The Tin Angel changed hands and re-opened as On the Levee in October 1958; it struggled for not quite three years, and closed in July 1961. The building was demolished in 1962, to make way for San Francisco’s Embarcadero Freeway … which was damaged so badly by the 1989 Loma Prieta earthquake, that it was demolished two years later. (One suspects the location was cursed.)

 

Club Hangover closed in 1961. The address (729 Bush Street) ultimately became more notorious eight years later, when re-christened as The Nob Hill Theatre; by November 1971, it had become a popular gay male porn cinema. It had a long run, ultimately closing in August 2018. The building and theatre marquee still exist, although the site remains empty.

 

The Purple Onion actually survived until an initial closure in 1999, reopened in 2004, and kept going until the venue’s demise in 2012, when the building was sold “with no plans to rescue.” Indeed, the address has been absorbed into a parking garage beneath a massive, multi-story apartment complex at 150 Columbus.

The former address of El Matador, 492 Broadway, no longer exists. The Hi-Ball Lounge closed in January 2001; its address, 473 Broadway, now belongs to an Art Deco lounge dubbed Monroe.


And so it goes… 

3 comments:

Derrick Bang said...

Daniel ... thanks for the kind words, and MANY thanks for sending along the link. No, I wasn't previously aware of that El Matador clip, and it's quite exciting; it's the only live recording (thus far discovered) from that late in Guaraldi's career, and also the only live clip of him and Mike Clark performing together. Sure wish I knew who the bassist was!

No word on "rare Guaraldi material" at the moment, but -- as always -- the nanosecond I learn about anything, it'll be posted in this blog!

Doug A. said...

Derrick: Great post, as usual!

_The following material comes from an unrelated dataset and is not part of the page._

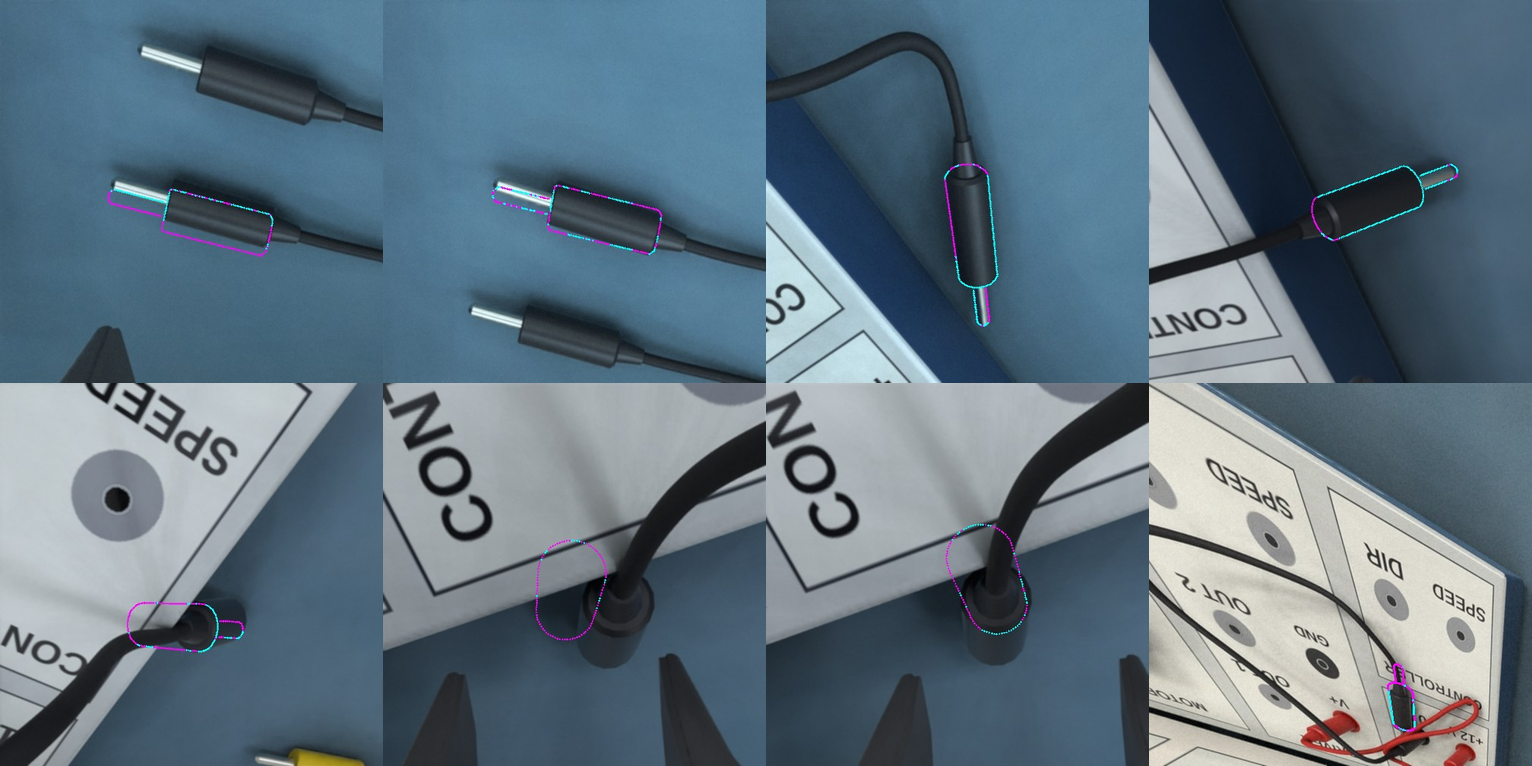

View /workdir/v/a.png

Really liked seeing that photo page w/ all of the club interiors (and Paul Desmond deep in sax thought).

Daniel: Thanks so much for that extraordinary cool link! My favorite bit is the performance of "Woodstock's Pad" that starts right around the 32 minute mark. It captures such a great mellow '70s vibe.

Anonymous said...

A new club, Keys Jazz Bistro, has just opened (November 2022) in the combined El Matador/Vanessi's space. Two shows nightly Wednesday to Saturday, 7pm and 9pm, with an additional 11pm show on Fridays and Saturdays. House piano is a 9-foot Yamaha grand and they also have a vintage Hammond B3, which is the focus of the 11pm shows. Enter through the bar, in what was the El Matador store front, and access the performance space in what was Vanessi's.